The Crying Mirror

So when I was five we moved in with my mother’s parents.  I had already proven myself to be a difficult child at this point, but with my father in search of a job after leaving the navy the family decided it was best to move in with extended family while I finished kindergarten. 

            Now I mentioned I was a difficult child.  I suppose that this would be putting things rather lightly.  I was a horror.  I had temper tantrums that would scare a sane person out of ever thinking of having children of their own.  What made these tantrums particularly horrible when we lived with my grandparents was the mirror in my bedroom.

            In my room I had one of those closets with the sliding doors, and one of these doors was a full length mirror.  When I would be sent to my room, crying and in the full throws of a tantrum, I would sit on my bed and watch myself and the way I looked during these episodes.  I’m not sure what my fascination was with seeing my eyes red and puffy, or my face contorted with screaming and crying.  I do know however, that the mirror created for me a way to punish my family more by extending the tantrums well past the point where I should have calmed down.

            I think at times I was actually calm as I screamed and cried, watching myself in the mirror.  I would sit close to it on the floor, so I could see every detail in my face as I cried and screamed.  Other times I sat far against the opposite wall on my bed and looked to see what my tiny face looked like at a distance.  I tried different angles, and I would even at times sit where I could only see one half of my face while I continued my tantrum.

            Eventually, they figured out that the mirror was what continued these tantrums for longer than a few minutes, extending them well into time periods unhealthy to be carrying on with so much passion.  Then the mirror was put behind the other closet door.  Though, now I must admit that once they had left the room I would slide out the door just enough to see my face and continue my crying for just a little longer than I should have.  Then I would quietly replace the door and calm myself down.

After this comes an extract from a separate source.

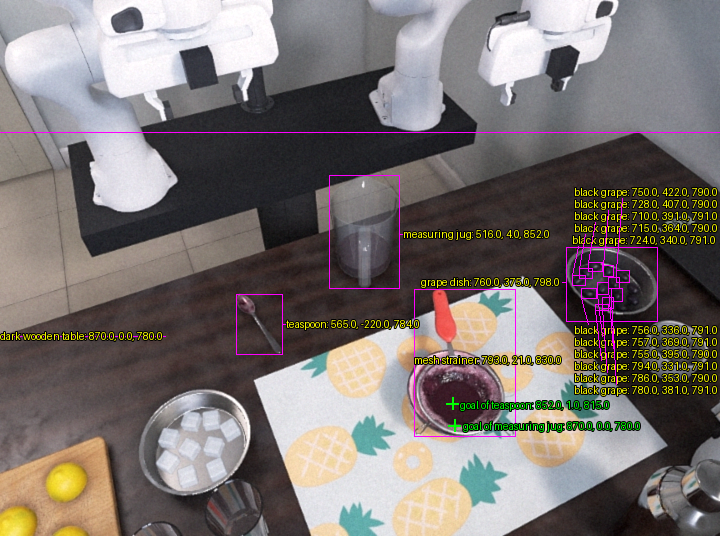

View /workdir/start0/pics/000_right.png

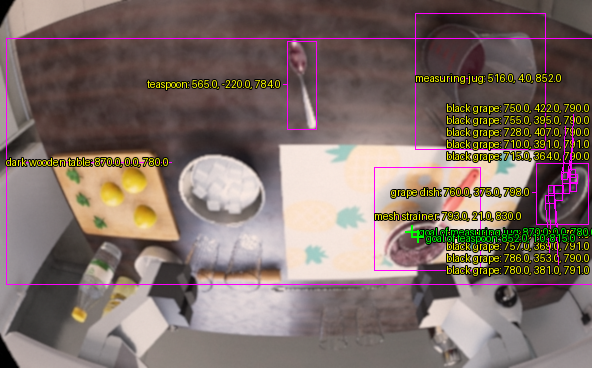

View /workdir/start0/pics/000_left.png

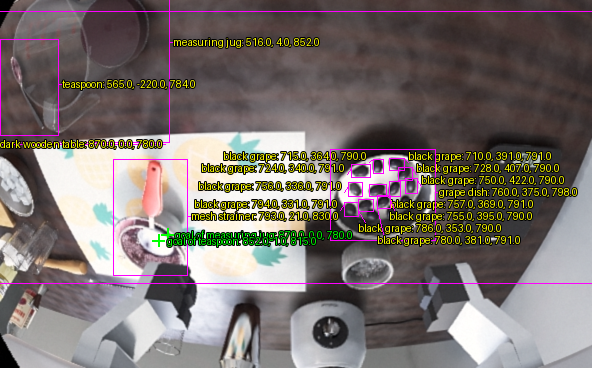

            I’m not sure why I was so fascinated with how I looked as I cried.  I was not interested in how I looked not crying.  I did not practice making faces into that mirror which were happy, or scary.  For me that mirror held one purpose, and it was to cry into.  I never cared to check my outfits as other girls might have, instead I cried.  What’s more is that I never cried into another mirror, just that one closet door mirror at my grandparent’s house.  It was my crying mirror, and once we moved, I suppose I didn’t need one anymore.